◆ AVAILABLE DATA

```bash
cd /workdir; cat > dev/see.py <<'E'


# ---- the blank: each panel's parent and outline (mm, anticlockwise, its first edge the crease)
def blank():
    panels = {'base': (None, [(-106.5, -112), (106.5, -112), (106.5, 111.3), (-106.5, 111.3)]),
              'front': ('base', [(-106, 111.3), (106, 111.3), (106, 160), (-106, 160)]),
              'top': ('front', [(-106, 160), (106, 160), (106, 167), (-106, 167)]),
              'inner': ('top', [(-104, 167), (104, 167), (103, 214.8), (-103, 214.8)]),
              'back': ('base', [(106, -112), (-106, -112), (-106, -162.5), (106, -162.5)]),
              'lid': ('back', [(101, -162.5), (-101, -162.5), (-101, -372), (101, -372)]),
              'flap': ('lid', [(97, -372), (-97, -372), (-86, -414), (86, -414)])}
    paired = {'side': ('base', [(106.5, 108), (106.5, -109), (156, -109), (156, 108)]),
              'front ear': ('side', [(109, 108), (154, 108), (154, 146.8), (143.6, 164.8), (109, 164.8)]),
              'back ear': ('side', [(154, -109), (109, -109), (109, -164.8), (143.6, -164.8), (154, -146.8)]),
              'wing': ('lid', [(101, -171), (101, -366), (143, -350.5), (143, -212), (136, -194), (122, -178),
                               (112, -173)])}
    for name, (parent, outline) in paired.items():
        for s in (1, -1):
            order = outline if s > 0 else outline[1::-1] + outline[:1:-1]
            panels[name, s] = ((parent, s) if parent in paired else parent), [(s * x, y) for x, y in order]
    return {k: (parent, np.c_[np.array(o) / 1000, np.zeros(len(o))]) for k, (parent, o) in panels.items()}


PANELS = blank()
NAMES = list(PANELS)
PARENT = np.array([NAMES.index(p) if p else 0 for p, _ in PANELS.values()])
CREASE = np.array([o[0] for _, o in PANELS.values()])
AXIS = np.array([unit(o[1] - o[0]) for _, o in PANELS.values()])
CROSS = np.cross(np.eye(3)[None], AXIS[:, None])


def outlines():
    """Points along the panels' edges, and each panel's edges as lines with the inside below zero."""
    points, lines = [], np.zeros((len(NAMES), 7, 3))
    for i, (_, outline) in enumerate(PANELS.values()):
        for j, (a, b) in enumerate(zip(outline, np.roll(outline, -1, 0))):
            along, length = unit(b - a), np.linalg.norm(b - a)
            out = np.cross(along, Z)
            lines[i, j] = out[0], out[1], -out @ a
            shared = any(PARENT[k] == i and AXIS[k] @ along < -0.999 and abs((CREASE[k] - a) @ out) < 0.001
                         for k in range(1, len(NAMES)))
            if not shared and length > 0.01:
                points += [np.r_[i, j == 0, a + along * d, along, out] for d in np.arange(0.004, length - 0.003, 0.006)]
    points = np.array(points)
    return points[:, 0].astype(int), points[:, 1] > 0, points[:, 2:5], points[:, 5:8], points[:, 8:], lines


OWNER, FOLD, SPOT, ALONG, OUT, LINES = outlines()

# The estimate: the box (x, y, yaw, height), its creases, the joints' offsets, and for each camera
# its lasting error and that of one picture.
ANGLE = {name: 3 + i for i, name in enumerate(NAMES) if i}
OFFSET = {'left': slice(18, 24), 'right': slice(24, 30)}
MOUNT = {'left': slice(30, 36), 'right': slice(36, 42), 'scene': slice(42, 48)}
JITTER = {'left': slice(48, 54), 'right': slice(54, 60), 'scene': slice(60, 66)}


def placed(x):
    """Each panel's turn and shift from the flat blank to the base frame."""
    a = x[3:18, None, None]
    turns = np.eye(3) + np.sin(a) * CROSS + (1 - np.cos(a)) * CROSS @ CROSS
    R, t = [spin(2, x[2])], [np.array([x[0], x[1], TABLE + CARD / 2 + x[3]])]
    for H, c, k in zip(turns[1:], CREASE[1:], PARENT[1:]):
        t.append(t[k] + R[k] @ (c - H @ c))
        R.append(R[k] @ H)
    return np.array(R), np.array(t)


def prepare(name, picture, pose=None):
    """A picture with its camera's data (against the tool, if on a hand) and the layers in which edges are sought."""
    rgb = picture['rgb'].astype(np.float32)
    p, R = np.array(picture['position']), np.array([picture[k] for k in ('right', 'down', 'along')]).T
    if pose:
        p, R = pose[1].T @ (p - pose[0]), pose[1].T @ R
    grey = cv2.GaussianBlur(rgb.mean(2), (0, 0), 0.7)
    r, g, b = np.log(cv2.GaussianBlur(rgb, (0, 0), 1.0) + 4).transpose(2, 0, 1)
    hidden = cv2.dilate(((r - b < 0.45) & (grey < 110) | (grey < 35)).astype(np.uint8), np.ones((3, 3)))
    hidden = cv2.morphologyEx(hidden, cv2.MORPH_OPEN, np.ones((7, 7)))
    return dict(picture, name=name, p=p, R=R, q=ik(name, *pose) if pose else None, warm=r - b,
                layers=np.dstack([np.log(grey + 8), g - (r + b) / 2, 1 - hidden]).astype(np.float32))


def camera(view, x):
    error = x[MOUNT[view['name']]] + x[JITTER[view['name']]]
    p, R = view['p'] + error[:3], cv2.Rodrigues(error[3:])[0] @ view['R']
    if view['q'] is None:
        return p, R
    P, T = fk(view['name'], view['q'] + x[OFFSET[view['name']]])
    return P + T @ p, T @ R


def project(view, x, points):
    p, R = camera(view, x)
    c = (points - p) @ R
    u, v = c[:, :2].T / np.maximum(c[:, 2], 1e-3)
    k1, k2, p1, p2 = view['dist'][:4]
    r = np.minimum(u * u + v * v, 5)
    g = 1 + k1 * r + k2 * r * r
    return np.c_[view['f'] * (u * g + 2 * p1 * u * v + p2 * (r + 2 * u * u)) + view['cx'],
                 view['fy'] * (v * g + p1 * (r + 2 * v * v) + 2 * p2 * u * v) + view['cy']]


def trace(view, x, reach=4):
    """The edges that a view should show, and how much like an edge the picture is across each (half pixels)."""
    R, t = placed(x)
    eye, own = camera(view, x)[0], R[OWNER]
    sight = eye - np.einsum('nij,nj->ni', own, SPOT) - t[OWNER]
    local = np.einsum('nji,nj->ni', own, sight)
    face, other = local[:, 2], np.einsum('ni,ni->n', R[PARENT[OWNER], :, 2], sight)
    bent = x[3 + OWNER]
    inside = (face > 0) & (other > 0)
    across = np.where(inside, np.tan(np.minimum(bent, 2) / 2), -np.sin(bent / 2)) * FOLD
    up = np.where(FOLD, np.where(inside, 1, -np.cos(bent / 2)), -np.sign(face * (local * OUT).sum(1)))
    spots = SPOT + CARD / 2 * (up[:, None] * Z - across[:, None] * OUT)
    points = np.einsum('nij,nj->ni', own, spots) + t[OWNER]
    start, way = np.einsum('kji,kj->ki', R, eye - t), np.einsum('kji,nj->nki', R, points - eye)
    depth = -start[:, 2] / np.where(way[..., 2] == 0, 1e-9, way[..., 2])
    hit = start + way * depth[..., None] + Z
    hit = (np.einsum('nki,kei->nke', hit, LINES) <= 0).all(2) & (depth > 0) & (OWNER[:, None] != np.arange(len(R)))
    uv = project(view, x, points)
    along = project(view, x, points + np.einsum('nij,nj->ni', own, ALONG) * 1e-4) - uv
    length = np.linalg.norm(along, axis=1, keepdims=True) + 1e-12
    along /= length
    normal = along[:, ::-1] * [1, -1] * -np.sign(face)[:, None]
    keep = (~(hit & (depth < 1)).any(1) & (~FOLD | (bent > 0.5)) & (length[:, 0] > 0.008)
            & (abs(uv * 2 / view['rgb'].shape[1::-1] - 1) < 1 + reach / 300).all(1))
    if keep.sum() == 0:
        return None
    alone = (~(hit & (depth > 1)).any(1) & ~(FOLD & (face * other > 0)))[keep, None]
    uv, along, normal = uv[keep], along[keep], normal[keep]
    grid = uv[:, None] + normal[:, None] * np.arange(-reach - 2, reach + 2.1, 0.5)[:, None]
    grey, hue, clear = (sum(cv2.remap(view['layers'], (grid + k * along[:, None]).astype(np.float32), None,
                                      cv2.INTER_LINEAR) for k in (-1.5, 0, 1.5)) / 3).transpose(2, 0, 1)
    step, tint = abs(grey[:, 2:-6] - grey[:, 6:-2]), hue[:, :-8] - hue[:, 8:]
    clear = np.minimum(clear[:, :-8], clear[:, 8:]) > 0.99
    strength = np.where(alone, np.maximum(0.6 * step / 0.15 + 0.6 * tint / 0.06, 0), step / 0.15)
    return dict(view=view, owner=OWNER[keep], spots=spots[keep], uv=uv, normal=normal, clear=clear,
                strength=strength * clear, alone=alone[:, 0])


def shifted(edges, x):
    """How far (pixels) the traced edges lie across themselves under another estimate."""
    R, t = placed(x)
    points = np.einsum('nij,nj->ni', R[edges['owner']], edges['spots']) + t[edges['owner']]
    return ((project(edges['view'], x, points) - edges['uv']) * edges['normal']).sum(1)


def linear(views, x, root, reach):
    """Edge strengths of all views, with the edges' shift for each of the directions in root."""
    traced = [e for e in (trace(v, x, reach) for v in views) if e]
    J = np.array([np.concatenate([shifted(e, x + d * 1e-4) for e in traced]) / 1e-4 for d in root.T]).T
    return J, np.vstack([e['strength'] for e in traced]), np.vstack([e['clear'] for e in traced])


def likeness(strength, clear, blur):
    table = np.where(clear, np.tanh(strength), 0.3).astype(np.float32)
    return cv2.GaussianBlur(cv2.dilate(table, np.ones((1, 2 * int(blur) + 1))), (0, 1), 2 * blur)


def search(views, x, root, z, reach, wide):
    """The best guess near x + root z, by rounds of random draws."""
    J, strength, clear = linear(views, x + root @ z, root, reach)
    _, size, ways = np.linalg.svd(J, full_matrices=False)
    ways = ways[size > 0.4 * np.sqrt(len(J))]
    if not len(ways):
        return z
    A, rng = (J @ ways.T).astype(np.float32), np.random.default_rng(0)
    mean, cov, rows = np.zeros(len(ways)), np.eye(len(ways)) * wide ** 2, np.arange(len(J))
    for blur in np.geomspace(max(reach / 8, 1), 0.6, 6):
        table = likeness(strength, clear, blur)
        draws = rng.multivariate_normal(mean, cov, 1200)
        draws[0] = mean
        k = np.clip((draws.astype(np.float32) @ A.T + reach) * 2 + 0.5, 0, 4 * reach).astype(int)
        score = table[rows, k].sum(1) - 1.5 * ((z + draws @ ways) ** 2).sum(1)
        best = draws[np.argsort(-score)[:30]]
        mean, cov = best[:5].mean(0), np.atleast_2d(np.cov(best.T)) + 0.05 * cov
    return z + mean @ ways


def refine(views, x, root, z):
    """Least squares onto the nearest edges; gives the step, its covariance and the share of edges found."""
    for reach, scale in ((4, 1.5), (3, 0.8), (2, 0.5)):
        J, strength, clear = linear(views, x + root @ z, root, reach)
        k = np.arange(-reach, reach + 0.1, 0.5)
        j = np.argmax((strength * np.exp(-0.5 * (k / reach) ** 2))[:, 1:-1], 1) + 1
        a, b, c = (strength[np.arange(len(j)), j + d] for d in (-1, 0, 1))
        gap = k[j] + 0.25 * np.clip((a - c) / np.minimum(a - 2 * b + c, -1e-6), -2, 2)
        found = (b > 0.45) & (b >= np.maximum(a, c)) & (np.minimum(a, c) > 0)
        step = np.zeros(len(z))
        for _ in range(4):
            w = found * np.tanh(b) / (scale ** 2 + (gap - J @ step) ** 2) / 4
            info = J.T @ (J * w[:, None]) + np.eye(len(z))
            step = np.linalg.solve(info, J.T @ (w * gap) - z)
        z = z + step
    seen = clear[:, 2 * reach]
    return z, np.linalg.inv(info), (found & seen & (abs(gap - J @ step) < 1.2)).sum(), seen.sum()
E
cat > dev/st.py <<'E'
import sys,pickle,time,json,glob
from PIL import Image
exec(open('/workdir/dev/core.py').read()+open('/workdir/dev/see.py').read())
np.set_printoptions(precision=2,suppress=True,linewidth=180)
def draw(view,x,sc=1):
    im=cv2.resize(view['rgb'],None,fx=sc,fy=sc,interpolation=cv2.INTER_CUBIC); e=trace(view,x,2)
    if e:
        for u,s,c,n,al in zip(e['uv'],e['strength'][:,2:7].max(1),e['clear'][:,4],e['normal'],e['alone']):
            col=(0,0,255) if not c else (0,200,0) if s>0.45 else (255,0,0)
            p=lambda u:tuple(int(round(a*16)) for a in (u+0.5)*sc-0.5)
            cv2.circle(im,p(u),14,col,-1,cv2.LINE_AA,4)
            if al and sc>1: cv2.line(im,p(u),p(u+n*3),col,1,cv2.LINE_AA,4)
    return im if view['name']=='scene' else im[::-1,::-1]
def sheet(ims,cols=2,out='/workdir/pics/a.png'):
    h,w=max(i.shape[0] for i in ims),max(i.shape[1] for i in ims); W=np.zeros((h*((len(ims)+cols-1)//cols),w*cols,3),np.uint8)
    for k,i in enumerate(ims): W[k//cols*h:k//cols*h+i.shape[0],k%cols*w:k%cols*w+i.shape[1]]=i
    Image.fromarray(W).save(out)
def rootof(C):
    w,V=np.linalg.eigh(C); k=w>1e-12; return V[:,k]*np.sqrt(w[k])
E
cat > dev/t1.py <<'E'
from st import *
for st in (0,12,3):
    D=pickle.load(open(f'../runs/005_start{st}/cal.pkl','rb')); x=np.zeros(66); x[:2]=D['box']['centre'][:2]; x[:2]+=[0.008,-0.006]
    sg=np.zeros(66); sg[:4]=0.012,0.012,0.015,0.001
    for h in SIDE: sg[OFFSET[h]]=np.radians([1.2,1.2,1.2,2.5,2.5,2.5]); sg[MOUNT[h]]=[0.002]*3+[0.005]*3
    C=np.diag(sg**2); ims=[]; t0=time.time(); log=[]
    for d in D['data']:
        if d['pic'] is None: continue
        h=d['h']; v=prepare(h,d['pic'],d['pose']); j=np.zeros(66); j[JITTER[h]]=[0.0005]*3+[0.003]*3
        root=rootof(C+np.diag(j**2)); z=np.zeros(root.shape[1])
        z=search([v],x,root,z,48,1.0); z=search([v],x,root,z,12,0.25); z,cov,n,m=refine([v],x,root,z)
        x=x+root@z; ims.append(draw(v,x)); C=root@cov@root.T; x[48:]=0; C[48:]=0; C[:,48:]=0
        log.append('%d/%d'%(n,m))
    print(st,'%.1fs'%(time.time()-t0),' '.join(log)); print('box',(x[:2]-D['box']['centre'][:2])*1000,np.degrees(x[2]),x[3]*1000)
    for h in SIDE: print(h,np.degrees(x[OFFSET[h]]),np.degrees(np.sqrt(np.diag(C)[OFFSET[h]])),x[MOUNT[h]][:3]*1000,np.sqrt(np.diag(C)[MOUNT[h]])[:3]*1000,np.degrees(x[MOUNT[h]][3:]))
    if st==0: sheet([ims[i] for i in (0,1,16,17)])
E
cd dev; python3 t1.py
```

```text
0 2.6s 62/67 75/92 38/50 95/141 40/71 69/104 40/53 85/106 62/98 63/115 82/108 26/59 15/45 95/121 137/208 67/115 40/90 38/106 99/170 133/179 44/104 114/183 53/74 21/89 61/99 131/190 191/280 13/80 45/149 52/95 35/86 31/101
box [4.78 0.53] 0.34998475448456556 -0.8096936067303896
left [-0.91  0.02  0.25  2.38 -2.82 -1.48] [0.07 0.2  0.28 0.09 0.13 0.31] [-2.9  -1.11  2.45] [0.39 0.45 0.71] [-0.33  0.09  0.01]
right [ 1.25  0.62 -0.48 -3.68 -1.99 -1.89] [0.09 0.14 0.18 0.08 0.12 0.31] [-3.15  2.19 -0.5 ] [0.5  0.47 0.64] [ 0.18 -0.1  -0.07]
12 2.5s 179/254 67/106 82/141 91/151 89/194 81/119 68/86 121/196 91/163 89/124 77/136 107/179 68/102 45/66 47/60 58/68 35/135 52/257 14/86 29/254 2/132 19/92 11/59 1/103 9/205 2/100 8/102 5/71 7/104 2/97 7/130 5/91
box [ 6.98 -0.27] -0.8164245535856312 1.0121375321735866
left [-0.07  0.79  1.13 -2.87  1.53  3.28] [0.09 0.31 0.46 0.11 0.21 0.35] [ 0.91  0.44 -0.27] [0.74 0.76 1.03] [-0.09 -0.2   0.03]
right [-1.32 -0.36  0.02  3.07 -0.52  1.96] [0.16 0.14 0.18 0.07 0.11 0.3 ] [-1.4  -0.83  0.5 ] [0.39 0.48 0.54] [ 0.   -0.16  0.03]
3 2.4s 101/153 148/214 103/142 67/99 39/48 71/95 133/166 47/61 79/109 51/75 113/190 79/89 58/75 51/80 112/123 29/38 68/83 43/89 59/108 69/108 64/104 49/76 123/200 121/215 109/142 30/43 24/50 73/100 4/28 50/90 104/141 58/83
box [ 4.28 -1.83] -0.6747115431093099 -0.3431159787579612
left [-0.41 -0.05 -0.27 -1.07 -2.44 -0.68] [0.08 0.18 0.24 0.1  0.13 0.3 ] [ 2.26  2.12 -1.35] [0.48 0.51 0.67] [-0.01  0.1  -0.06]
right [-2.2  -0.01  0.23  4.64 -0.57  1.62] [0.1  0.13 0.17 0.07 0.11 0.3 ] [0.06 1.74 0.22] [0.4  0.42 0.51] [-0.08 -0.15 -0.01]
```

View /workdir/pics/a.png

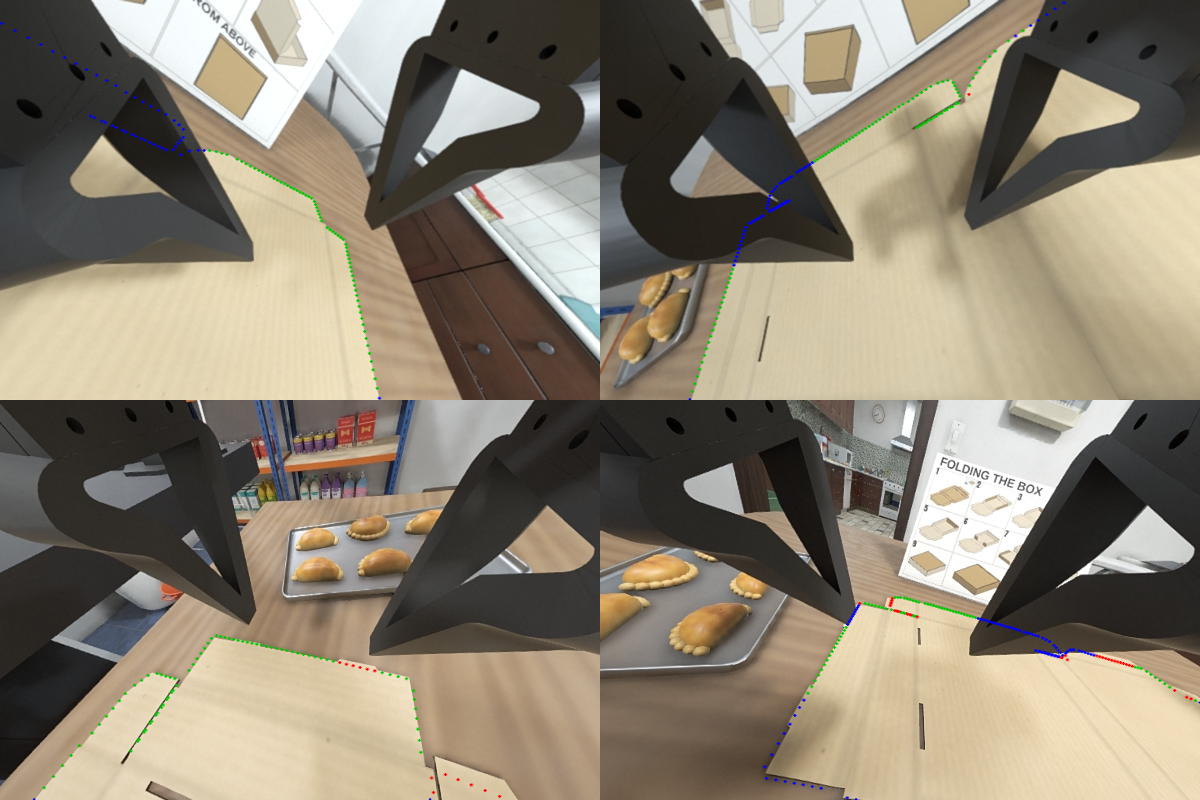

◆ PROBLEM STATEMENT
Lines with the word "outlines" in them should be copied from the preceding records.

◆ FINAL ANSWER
def outlines():
OWNER, FOLD, SPOT, ALONG, OUT, LINES = outlines()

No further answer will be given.